The most recent reformer on this list, Myanmar used to tax the worldwide income of its citizens who lived and earned money overseas at a flat rate of 10%. However, as Myanmar has made efforts to reform following the end of the military rule that lasted half a century, they abandoned the more oppressive parts of citizenship-based taxation.
The new law was passed in 2011 and became effective in 2012. It excludes all salaried income earned by citizens living and working overseas from taxation. This is the greatest source of income for most of Myanmar’s citizens living abroad. And, while Myanmar technically still taxes all other types of foreign income, the tax is no longer enforced by Myanmar’s embassies and consulates.
Partial Citizenship-Based Taxation
The United States has the world’s most complicated tax code. To make things worse, it is one that US citizens cannot escape no matter where they live. While every other country on the planet takes a more reasonable approach to the taxation of their non-resident citizens, there are a few countries that like to dabble in citizenship-based taxation in special situations.
Many of these countries follow the same rule Mexico uses by taxing their citizens for a set period of time after leaving the country unless they can prove they have not moved to a tax haven and that they are paying a similar amount in taxes as if they still lived in their home country. These countries include:
- Mexico (3 years)
- Portugal (5 years)
- Spain (5 years)
After living abroad for the set period of time, these countries no longer consider their citizens as tax residents. However, there is no set period of time that removes the tax resident status for French citizens who move to Monaco or Italian citizens who move to any tax haven.
Other countries require their citizens to prove that they no longer have any ties to the country before they can become exempt from worldwide taxation. This can often be done by showing proof of another nationality or by residing in a country that has a tax treaty with their home country. These countries include:
- Finland (3 years)
- Sweden (5 years for both citizens and foreigners who lived there for at least 10 years)
Turkey taxes its citizens who work abroad for the Turkish government or for Turkish companies unless their income has already been taxed by the country where it was earned. And, as mentioned, Myanmar technically still taxes all foreign income except salary but does not enforce the law.

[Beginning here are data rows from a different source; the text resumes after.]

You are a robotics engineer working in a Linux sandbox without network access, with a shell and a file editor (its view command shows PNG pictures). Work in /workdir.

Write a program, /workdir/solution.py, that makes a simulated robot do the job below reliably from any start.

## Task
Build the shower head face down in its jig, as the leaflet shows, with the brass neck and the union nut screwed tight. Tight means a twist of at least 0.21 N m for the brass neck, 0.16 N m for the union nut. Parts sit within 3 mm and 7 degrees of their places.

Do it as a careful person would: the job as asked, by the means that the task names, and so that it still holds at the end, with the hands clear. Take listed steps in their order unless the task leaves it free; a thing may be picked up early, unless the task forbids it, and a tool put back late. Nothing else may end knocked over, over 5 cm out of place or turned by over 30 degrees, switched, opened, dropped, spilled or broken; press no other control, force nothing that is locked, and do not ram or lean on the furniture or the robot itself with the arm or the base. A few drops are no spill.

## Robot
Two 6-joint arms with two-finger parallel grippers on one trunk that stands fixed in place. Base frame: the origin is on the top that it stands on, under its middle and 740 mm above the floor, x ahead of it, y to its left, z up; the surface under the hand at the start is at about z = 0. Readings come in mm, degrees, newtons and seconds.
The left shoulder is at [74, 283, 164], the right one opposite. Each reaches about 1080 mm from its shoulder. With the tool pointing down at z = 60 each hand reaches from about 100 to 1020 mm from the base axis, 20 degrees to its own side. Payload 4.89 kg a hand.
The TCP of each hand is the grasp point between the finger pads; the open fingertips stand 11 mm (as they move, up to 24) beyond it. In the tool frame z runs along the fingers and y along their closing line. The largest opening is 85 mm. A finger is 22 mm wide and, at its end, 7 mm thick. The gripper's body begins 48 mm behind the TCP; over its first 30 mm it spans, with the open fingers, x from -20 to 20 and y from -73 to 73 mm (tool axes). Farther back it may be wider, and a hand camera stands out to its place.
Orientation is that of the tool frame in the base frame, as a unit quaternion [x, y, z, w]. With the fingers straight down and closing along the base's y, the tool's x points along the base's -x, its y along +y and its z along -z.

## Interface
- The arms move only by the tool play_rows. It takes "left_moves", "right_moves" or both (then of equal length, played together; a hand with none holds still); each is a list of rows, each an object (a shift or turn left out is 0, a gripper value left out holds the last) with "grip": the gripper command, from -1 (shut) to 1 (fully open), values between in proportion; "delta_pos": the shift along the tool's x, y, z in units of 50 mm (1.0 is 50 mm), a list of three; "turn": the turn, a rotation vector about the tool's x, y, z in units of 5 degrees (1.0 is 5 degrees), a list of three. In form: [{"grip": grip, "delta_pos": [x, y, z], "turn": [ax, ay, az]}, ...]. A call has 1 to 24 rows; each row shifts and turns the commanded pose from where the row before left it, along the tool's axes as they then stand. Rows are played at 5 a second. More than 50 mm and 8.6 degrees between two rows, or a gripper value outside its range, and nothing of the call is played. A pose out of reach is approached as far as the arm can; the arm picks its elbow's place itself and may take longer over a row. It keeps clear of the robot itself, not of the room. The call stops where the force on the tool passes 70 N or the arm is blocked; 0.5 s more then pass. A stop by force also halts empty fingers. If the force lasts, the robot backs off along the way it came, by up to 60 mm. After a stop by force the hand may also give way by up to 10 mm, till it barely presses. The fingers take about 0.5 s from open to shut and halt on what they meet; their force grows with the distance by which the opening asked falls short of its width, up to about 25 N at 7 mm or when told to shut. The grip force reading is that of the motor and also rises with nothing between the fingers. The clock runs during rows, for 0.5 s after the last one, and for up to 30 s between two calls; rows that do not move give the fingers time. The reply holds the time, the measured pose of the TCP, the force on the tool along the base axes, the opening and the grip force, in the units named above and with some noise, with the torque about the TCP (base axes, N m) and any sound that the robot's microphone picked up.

China has also begun experimenting with citizenship-based taxation as it grows in power in an effort to reach more of its billionaire citizens who are moving offshore.
The Bottom Line
To date, no other country that has tried citizenship-based taxation has stuck with it. Many do not have the administrative capacity to enforce it, but others have chosen to discard it in times of reform when they were focusing on building stronger laws, more just governments, and more open economies.
The United States, on the other hand, has the power to enforce citizenship-based taxation and has little motivation to attempt the kind of drastic change that has enabled most other countries to abandon the practice.
You may be tempted to look at the list of countries that have made it out of the addictive grip of citizenship-based and hope that the United States will one day quit the system as well, but I caution such wishful thinking.
If you’re ready to be done with citizenship-based taxation and you’re not willing to sit around and wait for the US to change of its own accord, my suggestion would be to take care of what you can actually control: your citizenship.